We also had big problems with authorization rates. Our old suppliers had an authorization rate of roughly 75, 76%. So we were stopping people from actually buying our services just at the moment when they were committed and proceed with transactions.
Then we move on to the check-in experience. So you arrive at the hotel, we want to offer flexibility. So you can check in the self-service kiosk, you can check in at the front desk, you can pay multiple ways, but having payment terminals scattered across 30-plus locations was hard to manage, especially with the different jurisdiction and different suppliers. So we didn’t have an overall visibility of the payment terminals or proactive maintenance. So whenever those terminals will malfunction, they will impact the guest journey without us being able to manage that directly from our central location.
And then we move to the back office. So our experience is multichannel. So guests can book online, add an upgrade on-site, ask for a refund or through the contact center on the phone. And it’s important that at all these touch points, the payment infrastructure converges to the same place. Imagine with a number of suppliers scattered across different touch points, a refund becomes very difficult. Reconciliation becomes very difficult.

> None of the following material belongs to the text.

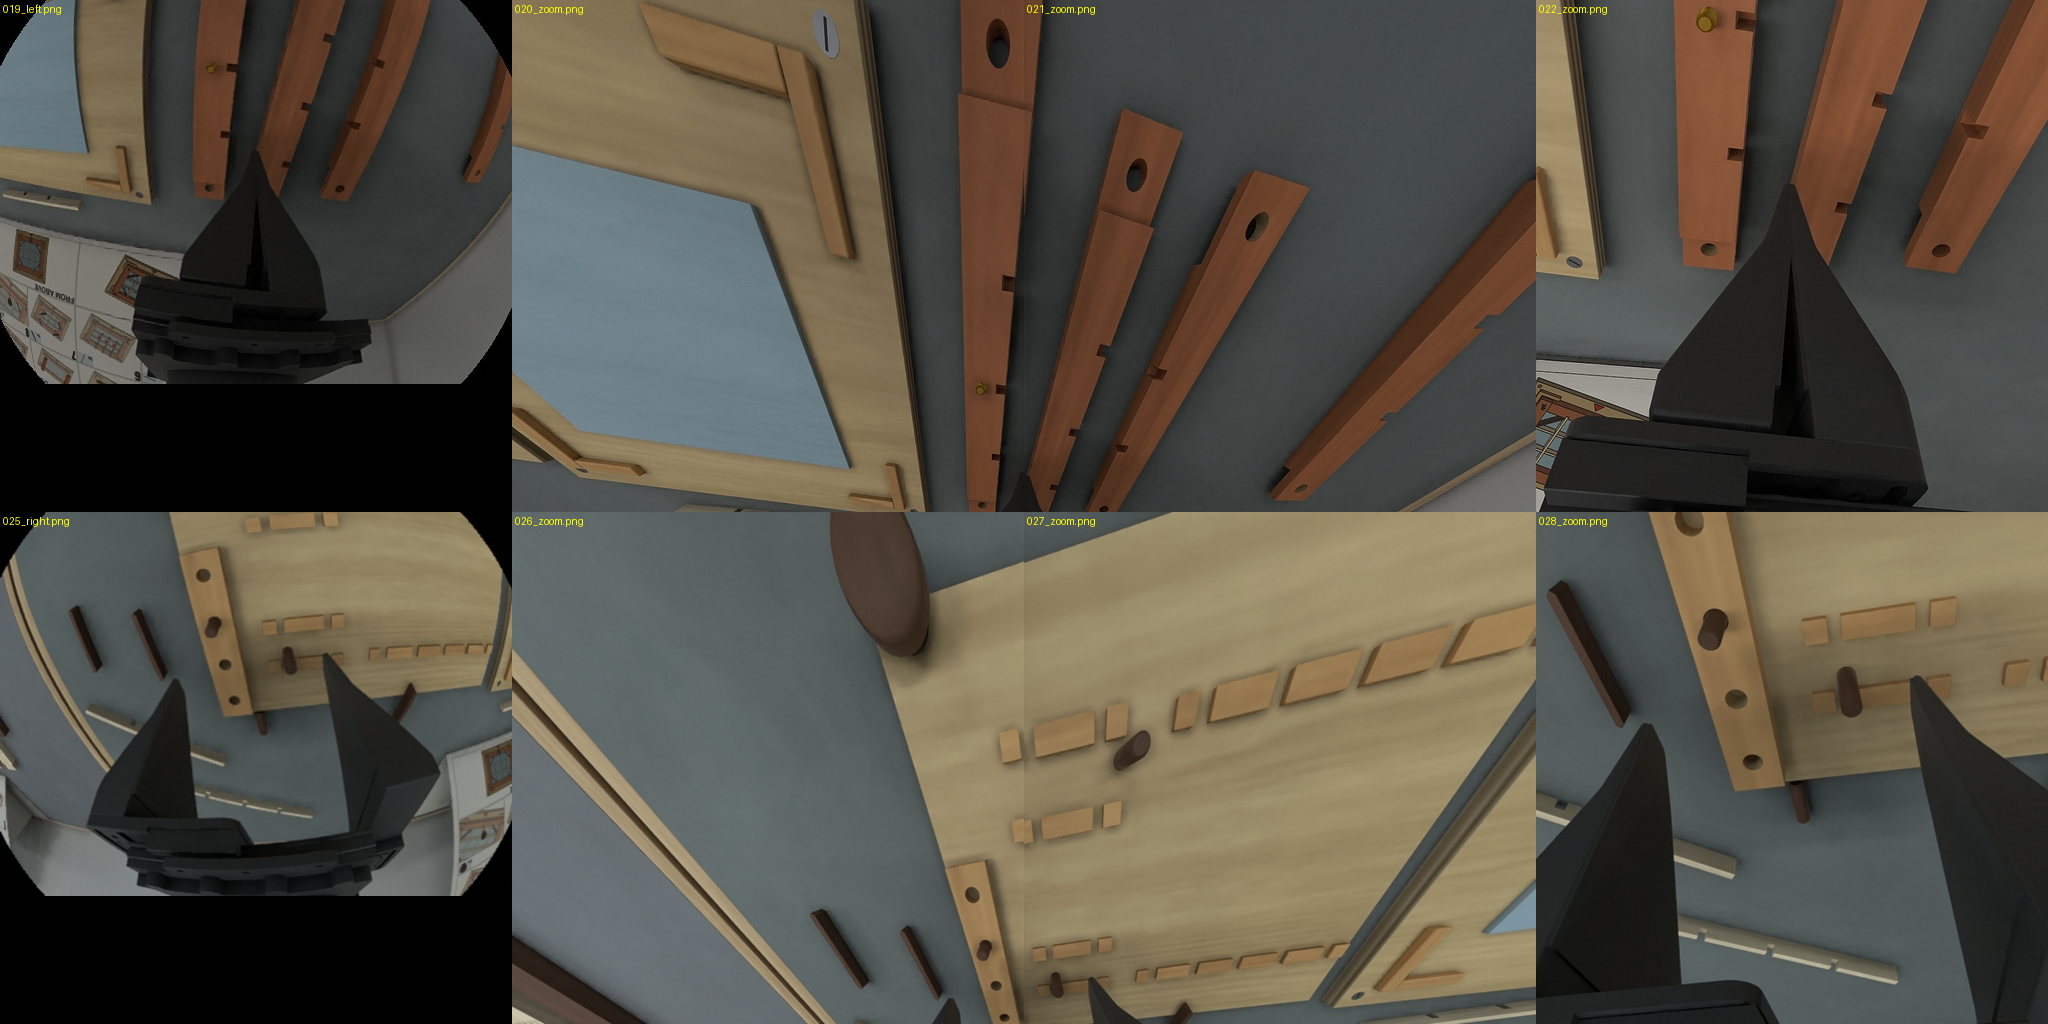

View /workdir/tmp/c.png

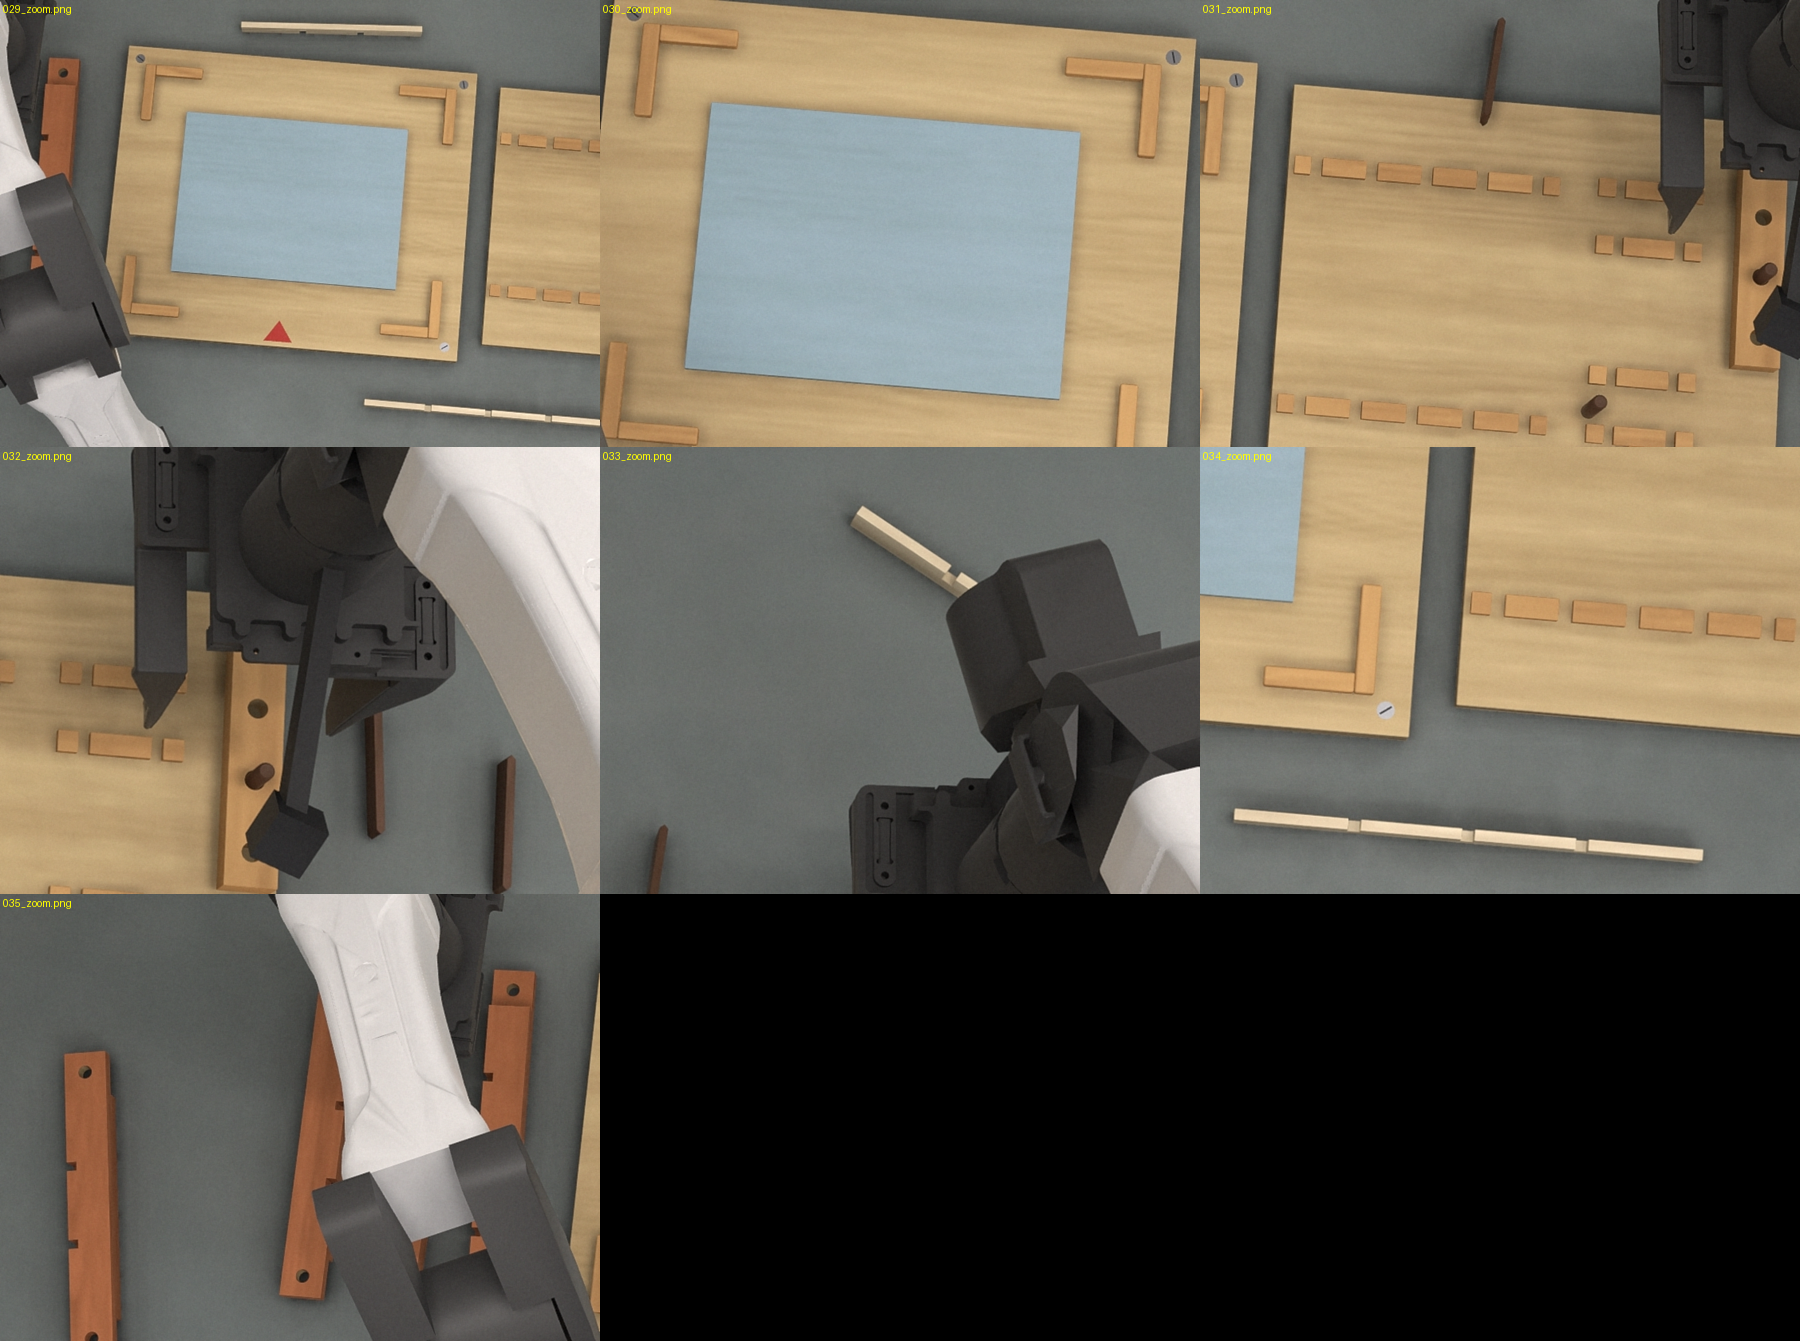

So the wake-up call really came when we had to expand to new jurisdictions and the current suppliers for the different touch points wouldn’t be enabled in a given country. So we had to keep adding suppliers and keep patching and patching the tech stack to support our growth. We needed a partner and an infrastructure, not only that was good for where we were, but where we wanted to go, so as they could keep up and enable our growth.
So we chose Stripe for four reasons. The first one, it’s obvious, is the unified architecture. So it’s one single platform from API to ecommerce, to payment terminals, to back office that powers the whole tech stack. Then we had localized checkout. So specifically for every jurisdiction, we could offer the correct currencies, we can offer local payment methods. But while this is local, it is also global. So we have global fraud prevention, global compliance, and the ability to open in new countries very quickly without having to go through KYC processes or merchant ID setup a very, very long process and tedious. And then very, very important for hospitality is a deep technical integration with our software. We use Oracle OPERA, which is the main software that’s using to check in people, to keep reservation, prices, and all the information is the hub in a hub-and-spoke architecture for us. And Stripe were able to integrate very deeply with this OPERA system that was key to the development.
So we used a number of products from Stripe. The Optimized Checkout Suite and the payment element UIs on the storefront. We also added Link, which is the Stripe accelerated checkout. Then we rolled out all the Stripe terminals across all the estate, the Stripe OPERA connector to our back office, and then we also added Radar for fraud prevention.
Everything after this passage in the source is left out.